Военнопленный встретил советского солдата и, миновав его, продолжил путь на восточный берег, а его соотечественник двигался в нашем направлении. Примерно на середине Эльбы русский и я соскользнули вниз по огромному, в форме буквы «V» изгибу балки. В этом был некий символ, так как буква «V» обозначала Викторию – Победу. Но в тот момент мы не думали об этом.

Русский оказался сержантом. Звали его Николай Андреев. Мы пожали друг другу руки и похлопали друг друга по плечу, стараясь не упасть в быстрые воды струящейся под нами реки. Было 16 часов.

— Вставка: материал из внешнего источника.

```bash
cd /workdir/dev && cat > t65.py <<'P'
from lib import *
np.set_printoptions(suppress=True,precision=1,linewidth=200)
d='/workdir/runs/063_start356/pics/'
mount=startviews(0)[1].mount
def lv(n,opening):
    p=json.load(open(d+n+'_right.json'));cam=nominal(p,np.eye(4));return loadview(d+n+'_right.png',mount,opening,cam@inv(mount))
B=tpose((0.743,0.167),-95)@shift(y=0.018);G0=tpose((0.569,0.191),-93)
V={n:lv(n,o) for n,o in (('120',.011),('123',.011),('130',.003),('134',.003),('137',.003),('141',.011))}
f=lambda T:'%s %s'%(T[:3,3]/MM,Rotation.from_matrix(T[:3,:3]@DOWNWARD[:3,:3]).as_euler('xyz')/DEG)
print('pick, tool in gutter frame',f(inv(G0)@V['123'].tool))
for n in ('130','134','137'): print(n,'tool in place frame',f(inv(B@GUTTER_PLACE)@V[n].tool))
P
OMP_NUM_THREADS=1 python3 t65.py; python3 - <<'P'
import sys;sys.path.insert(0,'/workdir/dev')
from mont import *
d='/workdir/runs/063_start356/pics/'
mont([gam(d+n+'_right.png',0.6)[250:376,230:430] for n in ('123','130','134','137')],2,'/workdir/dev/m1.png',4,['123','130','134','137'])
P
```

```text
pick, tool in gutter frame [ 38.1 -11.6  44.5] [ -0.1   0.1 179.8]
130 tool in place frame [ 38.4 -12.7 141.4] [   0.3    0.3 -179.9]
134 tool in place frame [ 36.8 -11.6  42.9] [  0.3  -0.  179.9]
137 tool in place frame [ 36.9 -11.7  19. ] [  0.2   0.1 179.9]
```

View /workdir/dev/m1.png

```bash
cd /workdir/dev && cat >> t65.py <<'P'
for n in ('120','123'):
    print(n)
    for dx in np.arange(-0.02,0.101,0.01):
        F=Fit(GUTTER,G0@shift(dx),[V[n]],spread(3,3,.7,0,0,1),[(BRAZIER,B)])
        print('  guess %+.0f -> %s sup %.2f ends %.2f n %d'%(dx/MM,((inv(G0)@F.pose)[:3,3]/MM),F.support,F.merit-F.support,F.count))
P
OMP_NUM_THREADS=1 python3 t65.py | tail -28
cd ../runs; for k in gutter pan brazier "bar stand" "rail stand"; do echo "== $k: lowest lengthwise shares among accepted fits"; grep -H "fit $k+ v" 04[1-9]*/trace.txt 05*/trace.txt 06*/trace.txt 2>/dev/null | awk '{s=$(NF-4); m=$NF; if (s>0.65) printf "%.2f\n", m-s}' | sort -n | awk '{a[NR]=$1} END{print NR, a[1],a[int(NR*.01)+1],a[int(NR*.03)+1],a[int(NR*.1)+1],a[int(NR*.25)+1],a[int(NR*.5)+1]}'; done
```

Русский продолжил свой путь на западный берег, а мы двинулись на восточный, где нас радостными криками приветствовали советские солдаты. Их подходило все больше и больше. В 16.45 мы, трое американцев, стояли с ними на берегу реки и смеялись, кричали, хлопали друг друга но плечу, пожимали руки. Фрэнк, Джордж и я кричали по-английски, а наши хозяева по-русски. Мы не понимали друг друга, но единство чувств было очевидно. Мы были солдатами, братьями по оружию, разгромившими общего врага. Война кончилась, и мир был уже совсем близко. Значит, каждый из нас проживет – это уж точно – еще один час, еще один день.

Торжество продолжалось. Русские все подходили и подходили. Один из них выставил ящик трофейного провианта – сардины, консервированное мясо, печенье, шоколад. Появились шнапс и вино. Мы произносили тосты в честь друг друга. Выпили за окончание войны, за США, за Советский Союз и за наших союзников. Провозгласили тосты за наших командиров и руководителей государств.

Мы смотрели друг на друга с нескрываемым любопытством. Русские солдаты казались совсем молодыми, да я думаю, что и мы тоже. Они походили на тех обычных солдат, которых я видел на войне, разве что были опрятнее. Они носили награды на полевой форме, по почему-то на их головах не было касок. Некоторые были в бинтах – несмотря на ранения, они продолжали воевать. Мне было радостно смотреть на эту пеструю толпу веселых ребят с приятными лицами. Мы обменялись сувенирами – нашивками, знаками отличия. Я обменялся наручными часами с русским капитаном, который после Сталинграда был пять раз ранен. Какой-то солдат отдал мне свое золотое обручальное кольцо.